(though not necessarily in that order)

(though not necessarily in that order)

Monday 3 January 2011

Pull yourself together

If someone else said this to me, I would have to stop myself from being very rude to them. However, it is what I am telling myself to do.

So here is the "gentle kick up the backside" which if written somewhere is more likely to happen (written in a very therapy-esque way, I think that it is a remnant from the past):

Issue: Mornings (other than Sunday and Tuesday and Wednesday - church mornings) are spent in bed. Quite frankly, I need the daylight. And still being awake at 3am, thus having seen 10 hours of darkness out of the window (it is completely dark now at 5pm) is just not good.
To change this I need to: Get out of bed by 9am most mornings. Eventually I'll be tired enough to sleep at midnight most nights.


Issue: Eating. Gone haywire. Haywire eating leads to the thoughts of yesteryear coming back, and before I know it, I'm standing in the bathroom wiping my eyes with a damp flannel after making myself sick to try and hide the tell tale signs from those around me. Very much don't want to end up back there, so...
To change this I need to: Stick to meal times. Less absent nibbling on anything and everything. Avoid kitchen cupboard staring, it isn't worth it and never helps the feeling anyway.


Issue: Money. Sheet music is one huge expense, which to be honest I should cease to buy in quite the way I am at the moment. Paying off my university debts needs to be my top priority so I can have a "gap 10 months" without that pressure around.
To change this I need to: Budget better. If my boring minimum amount for being an organist gets directly put into "clearing uni debt" I'll have paid off these courses fees by July. What with the other bits and bobs I have coming in with tutoring, concerts, weddings and the like, I should be able to go to concerts fairly often and buy the occasional bit of sheet music (and hopefully learn more of the huge amount I have already).


Issue: My failing body. I'm getting fairly annoyed/morose about it. Which isn't exactly helping.
To change this I need to: Sort out sleep and eating (see above) as that won't help, keep exercising in the ways I can to keep loosing the weight as that won't help and stop avoiding finding out if there were any problems with the x-rays (i.e. ring the GP and get an appointment, preferably before the painkillers I have in stock run out)


Issue: Currently petrified to start reading around my course subjects for the courses that are soon to start.
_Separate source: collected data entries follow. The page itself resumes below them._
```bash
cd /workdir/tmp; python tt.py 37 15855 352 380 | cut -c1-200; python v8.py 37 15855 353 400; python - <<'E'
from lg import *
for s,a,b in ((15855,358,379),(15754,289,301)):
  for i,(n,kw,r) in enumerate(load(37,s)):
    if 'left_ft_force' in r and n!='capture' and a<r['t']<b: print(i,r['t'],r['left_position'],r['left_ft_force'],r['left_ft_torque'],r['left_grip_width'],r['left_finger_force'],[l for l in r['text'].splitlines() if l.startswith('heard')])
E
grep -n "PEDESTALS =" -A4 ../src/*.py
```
And petrified about my 3rd year generally, which officially starts Very Soon.
To change this I need to: Tidy my room. Okay, okay, that sounds like I'm wussing out, but seriously my room being a state is not helping the whole "study" thing. Then start reading some essays I've got in my room (note to self: find them when tidying...). THEN, when my course materials turn up in about 15 days time, I shall be able to start without the excuses.


Issue: Being a grumpy sod.
To change this I need to: Stop being a grumpy sod. Oh, hang on, I can hear the voice my ex-psychologist telling me off for that not being quite what we are intending to do. Okay, erm, stop hiding so much, because that just perpetuates the grumpy sod feeling. Oh, and maybe practise smiling away from people so it doesn't look quite so forced. And do the other things in this post, which all relate somehow to the grumpy sod stuff quite a lot.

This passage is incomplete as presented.